Так, скрючившись, выгнув обтянутую белёсой, только что выстиранной гимнастёркой спину, Иван посидел минуты две. По-прежнему доносились с опушки голоса танкистов, резкий стук кувалды об железо… Потом где-то над головами, в расплавленной солнцем вышине, свободной здесь от дыма и гари, зазвенел, запел жаворонок.
Иван не слышал ни человеческих голосов, ни металлического лязга, но переливчатая, негромкая птичья песня разрезала застывшее сознание, он оторвал прилипшие к голове ладони, поглядел сперва вверх, потом на Алейникова. И Яков, ждавший этого взгляда, всё равно поразился той перемене, которая за эти короткие минуты произошла с Иваном. Лицо его, серое и бескровное, будто усохло, сразу похудело, глаза куда-то провалились, в них не было теперь ни боли, ни страха, ни изумления — ничего живого.
— Так… — промолвил он посиневшими губами. — Так он, видно, и должен был… кончить, Федька-то… Слава богу, что Сёмка…
Трясущимися руками он опять вынул кисет, от сложенной в маленькую гармошку газеты оторвал клочок и, просыпая на колени махорку, стал вертеть самокрутку, но бумага порвалась. Яков достал пачку «Беломора», молча протянул ему, но Иван только махнул рукой, оторвал ещё полоску газеты.
— Ах, Яков, Яков… — произнёс он с тоской и болью, вздохнув. И с этим вздохом будто вогнал внутрь себя остатки сомнений в происшедшем с Фёдором, растерянности и изумления, вызванных сообщением Алейникова. Пальцы рук его перестали дрожать. — Получаются куролесы в жизни-то людской. Всё криво, криво, а потом и вовсе в сторону. Как же так, а, Яков Николаевич?
Алейников попыхал папиросой, окурок щелчком отбросил в траву.
— Получаются, — сказал он угрюмо. Глядя куда-то вбок, усмехнулся и продолжал вяло и не очень понятно: — Человек, он вообще… Пока учится ходить, шатает его с одного бока на другой. А научился — и пошёл, пошёл, верно, в сторону. Каждый в свою. А куда?

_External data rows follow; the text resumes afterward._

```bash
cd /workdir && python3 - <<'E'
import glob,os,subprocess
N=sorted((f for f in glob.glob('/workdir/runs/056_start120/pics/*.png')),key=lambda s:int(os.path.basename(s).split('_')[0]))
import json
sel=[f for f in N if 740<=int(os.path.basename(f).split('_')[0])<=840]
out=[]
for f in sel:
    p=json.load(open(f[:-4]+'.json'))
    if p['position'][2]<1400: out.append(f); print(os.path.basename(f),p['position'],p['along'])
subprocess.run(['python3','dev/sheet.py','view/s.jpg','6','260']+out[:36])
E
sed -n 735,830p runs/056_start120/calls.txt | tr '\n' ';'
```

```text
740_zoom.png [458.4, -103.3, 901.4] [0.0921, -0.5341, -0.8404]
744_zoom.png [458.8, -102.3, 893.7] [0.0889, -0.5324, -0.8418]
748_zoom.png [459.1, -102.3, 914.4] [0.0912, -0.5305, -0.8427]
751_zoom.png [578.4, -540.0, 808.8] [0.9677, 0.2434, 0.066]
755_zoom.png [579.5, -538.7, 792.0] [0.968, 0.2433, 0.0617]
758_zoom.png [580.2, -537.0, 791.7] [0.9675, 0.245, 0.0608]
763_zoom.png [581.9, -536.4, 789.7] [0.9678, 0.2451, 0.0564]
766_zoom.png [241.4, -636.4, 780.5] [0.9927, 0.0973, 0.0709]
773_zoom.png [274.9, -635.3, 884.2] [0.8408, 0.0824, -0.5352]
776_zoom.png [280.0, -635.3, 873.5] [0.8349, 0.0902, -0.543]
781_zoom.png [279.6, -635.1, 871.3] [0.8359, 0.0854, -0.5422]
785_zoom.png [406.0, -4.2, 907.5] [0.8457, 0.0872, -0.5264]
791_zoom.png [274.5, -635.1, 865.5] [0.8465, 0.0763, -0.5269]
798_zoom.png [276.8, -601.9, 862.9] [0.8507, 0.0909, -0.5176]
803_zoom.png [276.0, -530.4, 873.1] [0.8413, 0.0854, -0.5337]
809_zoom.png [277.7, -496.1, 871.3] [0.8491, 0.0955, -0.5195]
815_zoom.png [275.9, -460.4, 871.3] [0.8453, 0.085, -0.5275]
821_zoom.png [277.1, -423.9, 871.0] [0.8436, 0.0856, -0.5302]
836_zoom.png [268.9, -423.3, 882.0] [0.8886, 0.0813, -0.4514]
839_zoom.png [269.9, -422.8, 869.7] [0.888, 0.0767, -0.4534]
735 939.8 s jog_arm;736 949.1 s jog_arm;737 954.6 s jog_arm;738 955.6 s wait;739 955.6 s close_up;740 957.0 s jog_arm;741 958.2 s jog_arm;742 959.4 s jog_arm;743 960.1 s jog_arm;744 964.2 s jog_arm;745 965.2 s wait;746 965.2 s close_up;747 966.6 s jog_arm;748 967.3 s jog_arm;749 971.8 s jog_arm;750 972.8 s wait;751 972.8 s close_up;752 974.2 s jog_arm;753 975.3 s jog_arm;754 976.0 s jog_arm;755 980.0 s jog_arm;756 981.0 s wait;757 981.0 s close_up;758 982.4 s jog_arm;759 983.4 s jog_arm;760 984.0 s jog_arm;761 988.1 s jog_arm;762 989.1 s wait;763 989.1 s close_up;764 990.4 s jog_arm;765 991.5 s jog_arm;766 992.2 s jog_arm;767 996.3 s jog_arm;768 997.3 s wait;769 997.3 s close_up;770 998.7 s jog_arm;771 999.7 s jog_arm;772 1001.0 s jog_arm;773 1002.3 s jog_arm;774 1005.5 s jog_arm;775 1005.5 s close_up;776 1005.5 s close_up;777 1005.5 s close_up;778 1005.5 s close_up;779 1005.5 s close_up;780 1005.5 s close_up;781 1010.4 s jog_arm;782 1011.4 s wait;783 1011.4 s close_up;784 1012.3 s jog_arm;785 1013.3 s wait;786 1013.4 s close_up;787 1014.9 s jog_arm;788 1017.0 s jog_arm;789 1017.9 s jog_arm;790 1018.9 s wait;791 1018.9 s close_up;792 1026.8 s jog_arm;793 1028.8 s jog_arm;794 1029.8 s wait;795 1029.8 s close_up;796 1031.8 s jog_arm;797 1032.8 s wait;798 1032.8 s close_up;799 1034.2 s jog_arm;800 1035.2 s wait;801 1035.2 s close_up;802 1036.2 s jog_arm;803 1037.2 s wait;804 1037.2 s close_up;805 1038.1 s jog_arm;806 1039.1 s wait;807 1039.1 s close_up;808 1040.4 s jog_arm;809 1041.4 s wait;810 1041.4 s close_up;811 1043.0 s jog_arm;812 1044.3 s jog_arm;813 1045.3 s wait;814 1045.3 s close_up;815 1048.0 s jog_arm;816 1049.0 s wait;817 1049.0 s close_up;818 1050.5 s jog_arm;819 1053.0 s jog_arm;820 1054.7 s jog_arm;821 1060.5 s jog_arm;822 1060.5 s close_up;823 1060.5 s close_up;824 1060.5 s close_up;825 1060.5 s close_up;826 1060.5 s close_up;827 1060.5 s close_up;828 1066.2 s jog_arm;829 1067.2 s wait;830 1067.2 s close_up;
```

Правильный ли путь-то взял?
— Это ты мою жизнь имеешь в виду?
— Да хоть твою, — проговорил Алейников. — Хоть мою, хоть брата твоего Фёдора. Любого человека.
Голоса людей на опушке затихли, и металлический стук прекратился. Только в выжженном, обесцвеченном солнцем июльском небе где-то по-прежнему звенели жаворонки, теперь не один, а несколько. Иван слушал их, глядел то в одну сторону высокого неба, то в другую. Птиц он отыскать там не мог, а губы его временами оживали, и в глазах появились странные отсветы.
— Скоро я, может быть, с Фёдором, братом твоим, и повстречаюсь. Послезавтра я с группой ухожу к немцам в тыл, под деревню Шестоково, — резко произнёс Алейников. — Там одна немецкая разведорганизация окопалась. Приказано её немного пощупать… Там же, в Шестокове, и Фёдор у немцев служит.
Алейников глядел прямо в лицо Ивану. Тот лица не отводил, только светлые точки в его глазах дрогнули и исчезли да кожа на скулах сильно натянулась.
— Ты… для этого… чтоб сообщить всё это, и разыскивал… нас с Сёмкой?
— Да. И для этого, — сухо ответил Алейников.
Иван ничего не выражающими глазами скользнул по гладкому подбородку Алейникова, по его груди, на которой, как и у самого Ивана, не было ни орденов, ни медалей, по его рукам с сильными, жёсткими пальцами, в которых он вертел спичечный коробок. Задержал взгляд на этом коробке и отвернулся.
Откуда-то из-за кустов появился Гриша Ерёменко. Он ничего не спросил, ничего не сказал, бросил только взгляд на Алейникова, подобрал с травы ложки, взял котелок с остатками каши, фляжку, хлеб, недоеденную тушёнку и исчез так же безмолвно, как и появился.
— Слава богу, что Семёна убило… — проговорил Иван наконец. — Если убило…
— Как?! — мгновенно воскликнул Алейников. — Как это… если убило?!
— Погиб он, конечно… Я же сам видел. Только не пойму, куда тело делось. Я после боя всю высоту облазил. Ещё до того, как убитых хоронить начали. Нету его, не нашёл.
— Куда ж он делся?
— Не знаю. Я всё обыскал.
— Да ты что голову мне морочишь?! — воскликнул Алейников.